Sure. We can do this in reverse order.
Thank you, Ms. Gazan. What I'd say to you is that those are very troubling statistics. I remarked on them myself. I was given a slightly different version: All of them were men, and out of 26 cases, 20 involved people who were white, with only six racialized people.
I think the importance of what you're underscoring is that we need a system that reflects better the statistical likelihood that you're going to have wrongful convictions across the prison population. When you look at the overrepresentation of indigenous and Black individuals in this country in the prison population, and you look at the number of women in the prison population, it is statistically improbable—probably impossible—that there's never been a wrongful conviction of a woman in this country, for example.

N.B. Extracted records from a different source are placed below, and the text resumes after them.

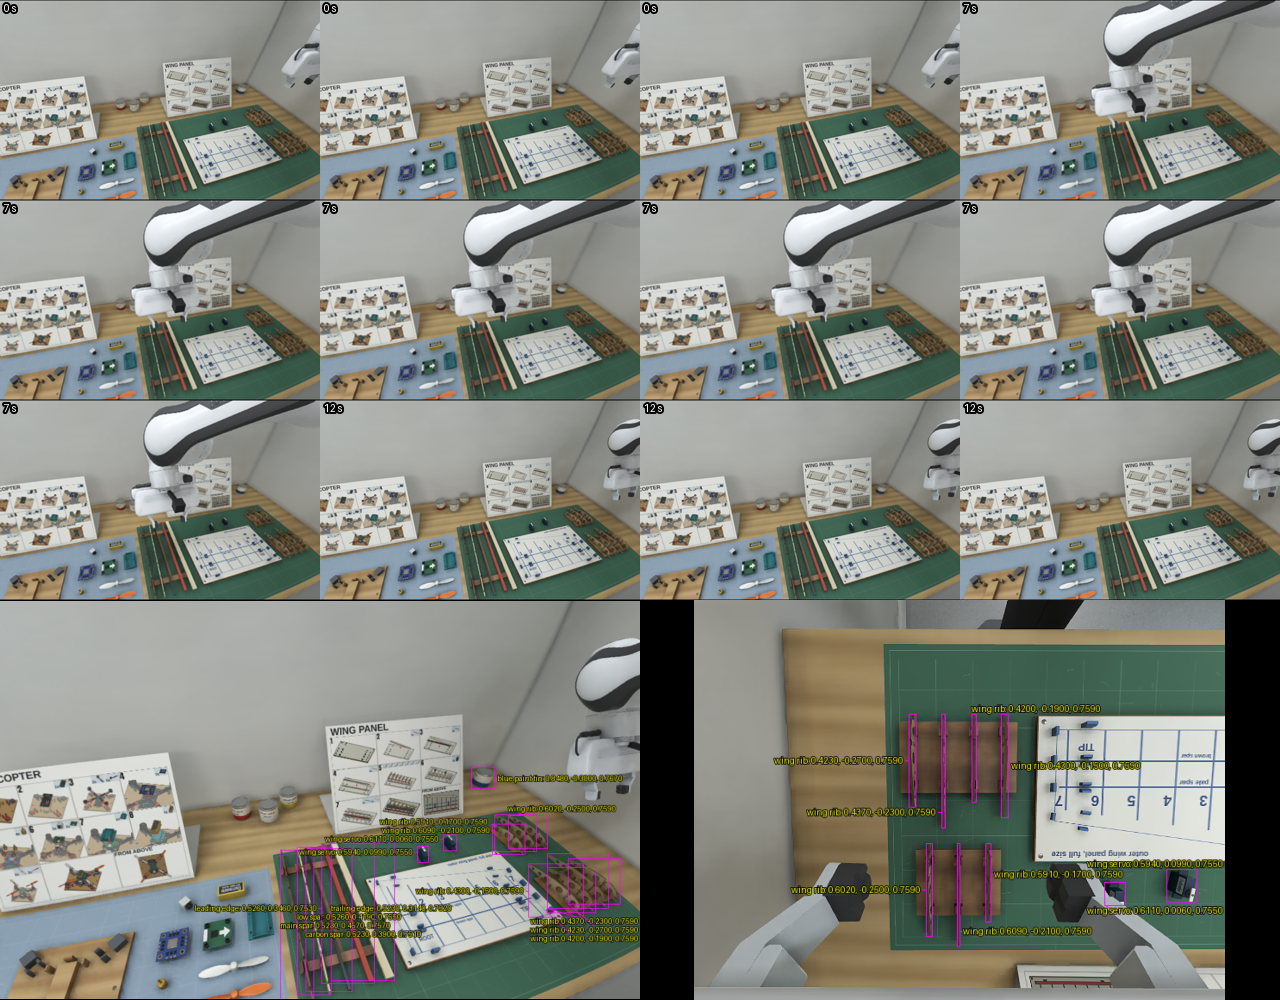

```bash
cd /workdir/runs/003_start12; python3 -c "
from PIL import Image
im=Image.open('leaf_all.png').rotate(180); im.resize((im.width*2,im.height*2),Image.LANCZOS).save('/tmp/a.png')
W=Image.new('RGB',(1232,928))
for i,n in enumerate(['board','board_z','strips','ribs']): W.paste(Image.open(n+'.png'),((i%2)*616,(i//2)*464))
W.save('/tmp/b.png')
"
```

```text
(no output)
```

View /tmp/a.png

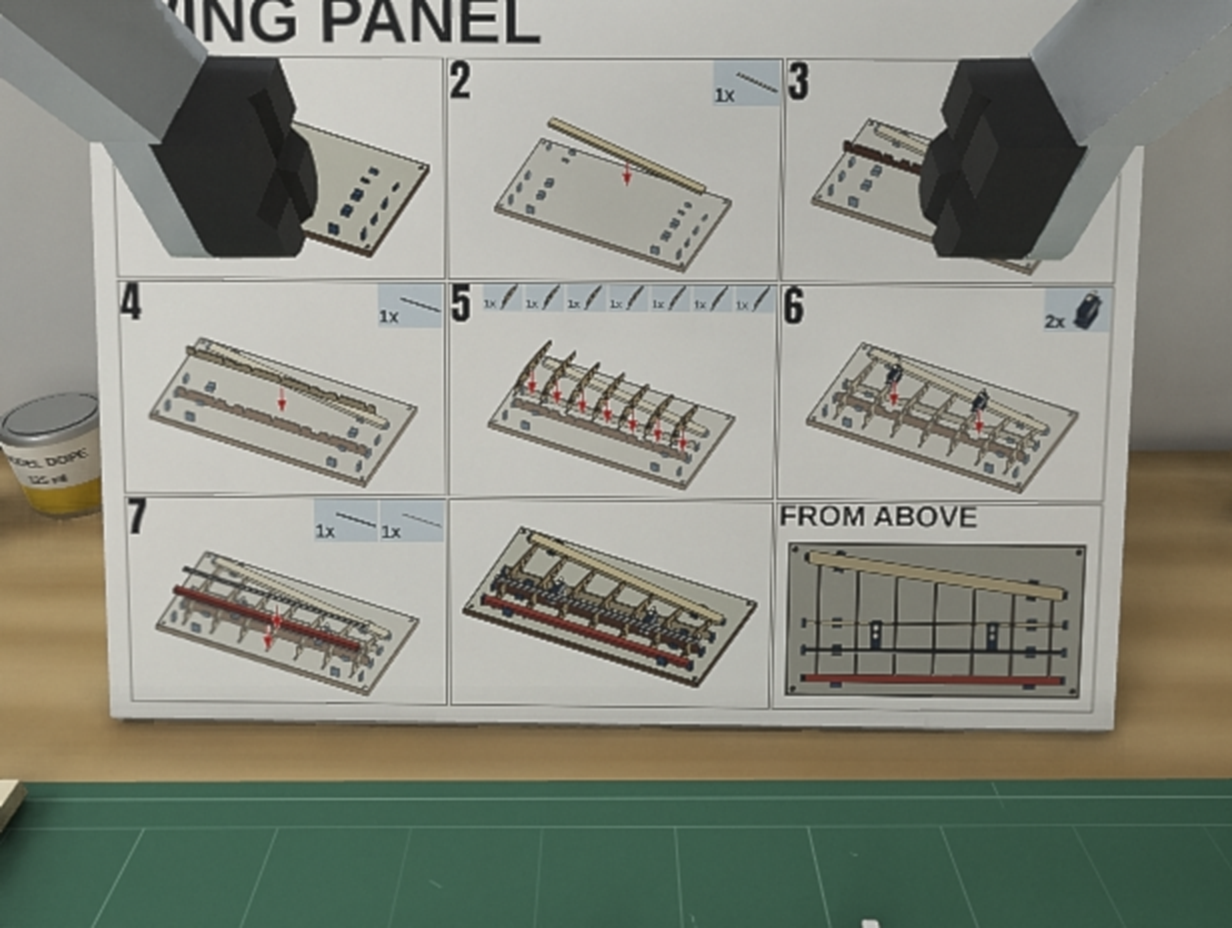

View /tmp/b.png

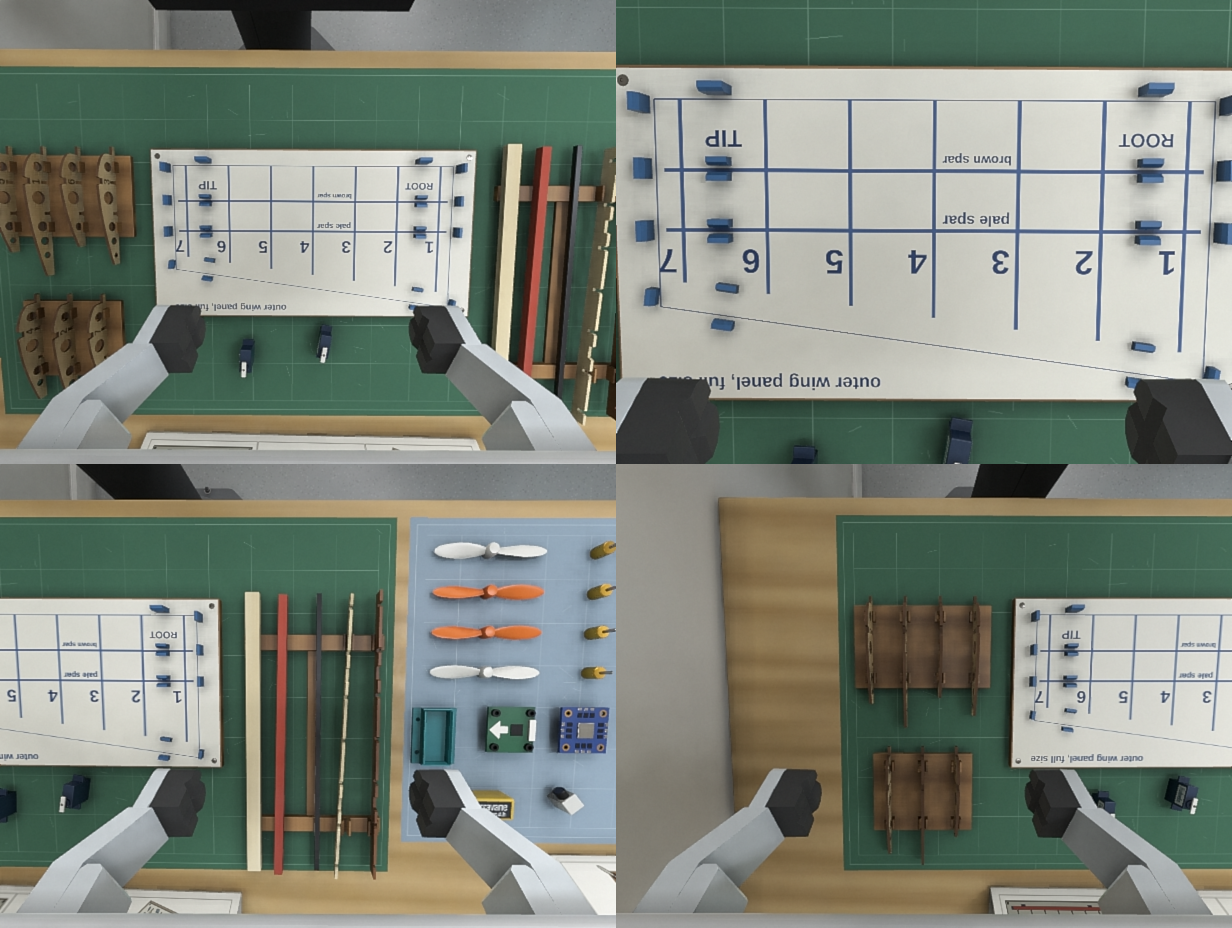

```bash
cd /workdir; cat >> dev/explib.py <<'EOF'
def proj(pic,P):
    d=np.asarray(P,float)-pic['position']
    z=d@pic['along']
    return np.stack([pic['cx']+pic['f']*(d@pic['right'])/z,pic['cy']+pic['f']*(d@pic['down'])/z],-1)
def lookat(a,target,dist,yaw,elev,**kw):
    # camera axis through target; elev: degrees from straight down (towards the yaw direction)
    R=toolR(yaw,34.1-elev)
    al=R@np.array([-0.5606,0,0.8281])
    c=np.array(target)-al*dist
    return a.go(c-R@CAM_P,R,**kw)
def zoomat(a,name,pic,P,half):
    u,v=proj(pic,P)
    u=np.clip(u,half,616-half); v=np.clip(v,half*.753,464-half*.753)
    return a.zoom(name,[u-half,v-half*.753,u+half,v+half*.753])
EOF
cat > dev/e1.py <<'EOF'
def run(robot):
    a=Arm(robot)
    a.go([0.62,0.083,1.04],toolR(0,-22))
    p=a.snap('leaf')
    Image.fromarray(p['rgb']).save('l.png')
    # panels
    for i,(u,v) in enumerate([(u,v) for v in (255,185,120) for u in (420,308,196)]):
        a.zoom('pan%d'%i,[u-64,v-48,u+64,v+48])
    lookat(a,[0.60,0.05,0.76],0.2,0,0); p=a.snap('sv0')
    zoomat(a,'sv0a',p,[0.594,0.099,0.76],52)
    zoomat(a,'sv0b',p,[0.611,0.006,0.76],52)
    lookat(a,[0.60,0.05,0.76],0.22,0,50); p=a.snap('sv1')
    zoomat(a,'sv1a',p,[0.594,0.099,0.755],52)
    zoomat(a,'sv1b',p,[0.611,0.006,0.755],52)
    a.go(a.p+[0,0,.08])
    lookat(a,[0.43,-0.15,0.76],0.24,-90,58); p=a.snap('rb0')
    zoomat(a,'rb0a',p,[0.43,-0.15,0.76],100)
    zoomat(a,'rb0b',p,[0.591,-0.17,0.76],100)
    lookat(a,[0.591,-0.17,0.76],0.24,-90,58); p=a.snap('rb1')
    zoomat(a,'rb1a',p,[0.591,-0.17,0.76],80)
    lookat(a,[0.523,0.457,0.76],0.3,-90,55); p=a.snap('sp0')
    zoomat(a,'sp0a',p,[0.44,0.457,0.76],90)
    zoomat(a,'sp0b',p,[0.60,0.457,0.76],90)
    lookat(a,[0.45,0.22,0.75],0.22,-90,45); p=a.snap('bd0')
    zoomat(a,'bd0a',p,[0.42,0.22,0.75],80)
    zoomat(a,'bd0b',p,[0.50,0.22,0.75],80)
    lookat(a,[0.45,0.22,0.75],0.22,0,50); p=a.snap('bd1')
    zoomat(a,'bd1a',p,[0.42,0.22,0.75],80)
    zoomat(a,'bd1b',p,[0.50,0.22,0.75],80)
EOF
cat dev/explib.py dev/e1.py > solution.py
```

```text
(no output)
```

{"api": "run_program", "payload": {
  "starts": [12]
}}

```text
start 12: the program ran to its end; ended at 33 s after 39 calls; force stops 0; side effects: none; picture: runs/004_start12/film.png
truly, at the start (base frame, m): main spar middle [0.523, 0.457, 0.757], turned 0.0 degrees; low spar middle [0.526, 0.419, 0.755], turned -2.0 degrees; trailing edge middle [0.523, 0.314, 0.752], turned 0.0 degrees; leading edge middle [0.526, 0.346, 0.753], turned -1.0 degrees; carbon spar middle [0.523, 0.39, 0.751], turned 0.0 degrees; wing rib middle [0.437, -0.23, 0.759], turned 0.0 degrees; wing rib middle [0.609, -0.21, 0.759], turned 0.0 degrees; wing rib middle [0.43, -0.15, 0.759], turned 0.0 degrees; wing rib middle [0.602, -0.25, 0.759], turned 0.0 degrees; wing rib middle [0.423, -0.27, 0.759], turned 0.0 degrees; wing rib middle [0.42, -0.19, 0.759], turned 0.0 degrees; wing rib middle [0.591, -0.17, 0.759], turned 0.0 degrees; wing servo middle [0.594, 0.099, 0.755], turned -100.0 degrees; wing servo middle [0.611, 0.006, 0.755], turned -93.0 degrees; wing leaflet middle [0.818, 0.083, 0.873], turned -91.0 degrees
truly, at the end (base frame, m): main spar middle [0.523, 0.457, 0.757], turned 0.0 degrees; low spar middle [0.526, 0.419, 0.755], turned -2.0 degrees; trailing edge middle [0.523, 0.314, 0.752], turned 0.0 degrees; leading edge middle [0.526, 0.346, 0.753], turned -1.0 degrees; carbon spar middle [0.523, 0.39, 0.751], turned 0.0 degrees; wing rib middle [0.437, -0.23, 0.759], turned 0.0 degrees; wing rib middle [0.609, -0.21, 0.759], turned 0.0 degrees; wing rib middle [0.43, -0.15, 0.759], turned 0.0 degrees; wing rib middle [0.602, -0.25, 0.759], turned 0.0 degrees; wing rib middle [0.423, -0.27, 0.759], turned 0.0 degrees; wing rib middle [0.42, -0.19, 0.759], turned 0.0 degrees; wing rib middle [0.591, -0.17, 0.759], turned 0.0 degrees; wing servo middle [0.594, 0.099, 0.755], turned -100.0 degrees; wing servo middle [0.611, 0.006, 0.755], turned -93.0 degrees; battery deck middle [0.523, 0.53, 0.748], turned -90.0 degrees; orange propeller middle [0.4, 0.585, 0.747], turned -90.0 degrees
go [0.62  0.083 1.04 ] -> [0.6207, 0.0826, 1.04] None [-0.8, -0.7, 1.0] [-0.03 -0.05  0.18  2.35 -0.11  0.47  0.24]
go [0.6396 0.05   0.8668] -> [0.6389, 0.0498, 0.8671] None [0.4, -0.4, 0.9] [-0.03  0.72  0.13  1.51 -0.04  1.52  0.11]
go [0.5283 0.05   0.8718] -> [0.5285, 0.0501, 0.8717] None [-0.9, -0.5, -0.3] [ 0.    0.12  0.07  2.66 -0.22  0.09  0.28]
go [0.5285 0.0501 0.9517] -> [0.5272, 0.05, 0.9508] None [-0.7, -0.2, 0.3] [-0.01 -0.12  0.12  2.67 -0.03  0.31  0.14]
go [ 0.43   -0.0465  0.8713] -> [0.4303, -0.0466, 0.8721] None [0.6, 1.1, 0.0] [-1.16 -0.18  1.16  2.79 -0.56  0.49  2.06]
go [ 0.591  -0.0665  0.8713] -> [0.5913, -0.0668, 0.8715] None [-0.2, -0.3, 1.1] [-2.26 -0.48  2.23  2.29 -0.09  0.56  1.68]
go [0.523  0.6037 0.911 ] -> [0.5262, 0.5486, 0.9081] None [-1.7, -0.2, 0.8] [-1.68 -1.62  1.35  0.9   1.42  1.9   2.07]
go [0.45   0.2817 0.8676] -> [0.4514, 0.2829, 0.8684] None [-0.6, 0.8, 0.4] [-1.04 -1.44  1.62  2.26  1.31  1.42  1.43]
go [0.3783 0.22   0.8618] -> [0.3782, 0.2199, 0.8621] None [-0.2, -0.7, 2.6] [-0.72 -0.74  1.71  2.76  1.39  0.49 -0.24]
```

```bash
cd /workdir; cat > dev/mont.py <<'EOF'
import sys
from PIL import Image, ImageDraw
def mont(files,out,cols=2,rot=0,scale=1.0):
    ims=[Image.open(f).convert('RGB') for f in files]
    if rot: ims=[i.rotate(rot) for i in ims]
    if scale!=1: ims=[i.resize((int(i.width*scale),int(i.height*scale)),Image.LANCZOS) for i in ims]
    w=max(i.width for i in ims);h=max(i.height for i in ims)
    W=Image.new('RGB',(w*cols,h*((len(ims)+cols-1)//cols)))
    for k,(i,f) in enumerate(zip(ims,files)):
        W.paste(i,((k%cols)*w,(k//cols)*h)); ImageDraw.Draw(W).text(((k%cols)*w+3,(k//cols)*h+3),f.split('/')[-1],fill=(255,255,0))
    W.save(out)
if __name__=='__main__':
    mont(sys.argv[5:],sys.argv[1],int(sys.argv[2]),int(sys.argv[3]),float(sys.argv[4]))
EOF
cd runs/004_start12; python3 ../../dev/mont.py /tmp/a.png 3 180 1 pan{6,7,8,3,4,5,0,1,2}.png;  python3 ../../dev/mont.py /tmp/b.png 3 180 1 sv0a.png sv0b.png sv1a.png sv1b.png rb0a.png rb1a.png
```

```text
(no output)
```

I think the way we address it is that we do some of the things that are targeted in the legislation, such as outreach activities where you're actually in prisons, explaining to people that there is this process that's available. You're looking at providing access to legal assistance. Sometimes we know that people are only as good as the lawyers they can afford to hire. By providing actual legal assistance, you're empowering those indigenous and Black people who are in prison populations. There's also providing translation and interpretation. That might beg the question of whether that would be provided in indigenous languages. I hope so, but I don't know the answer to that.
Lastly, there's even reintegration support. Sometimes it's daunting to raise the spectre of a wrongful conviction and then be given bail. As Ms. Besner just mentioned, when you have that bail provided to you, all of a sudden you're outside a prison system that you've been in for 18 years, hypothetically. You don't have the ability to house yourself, feed yourself or get employed.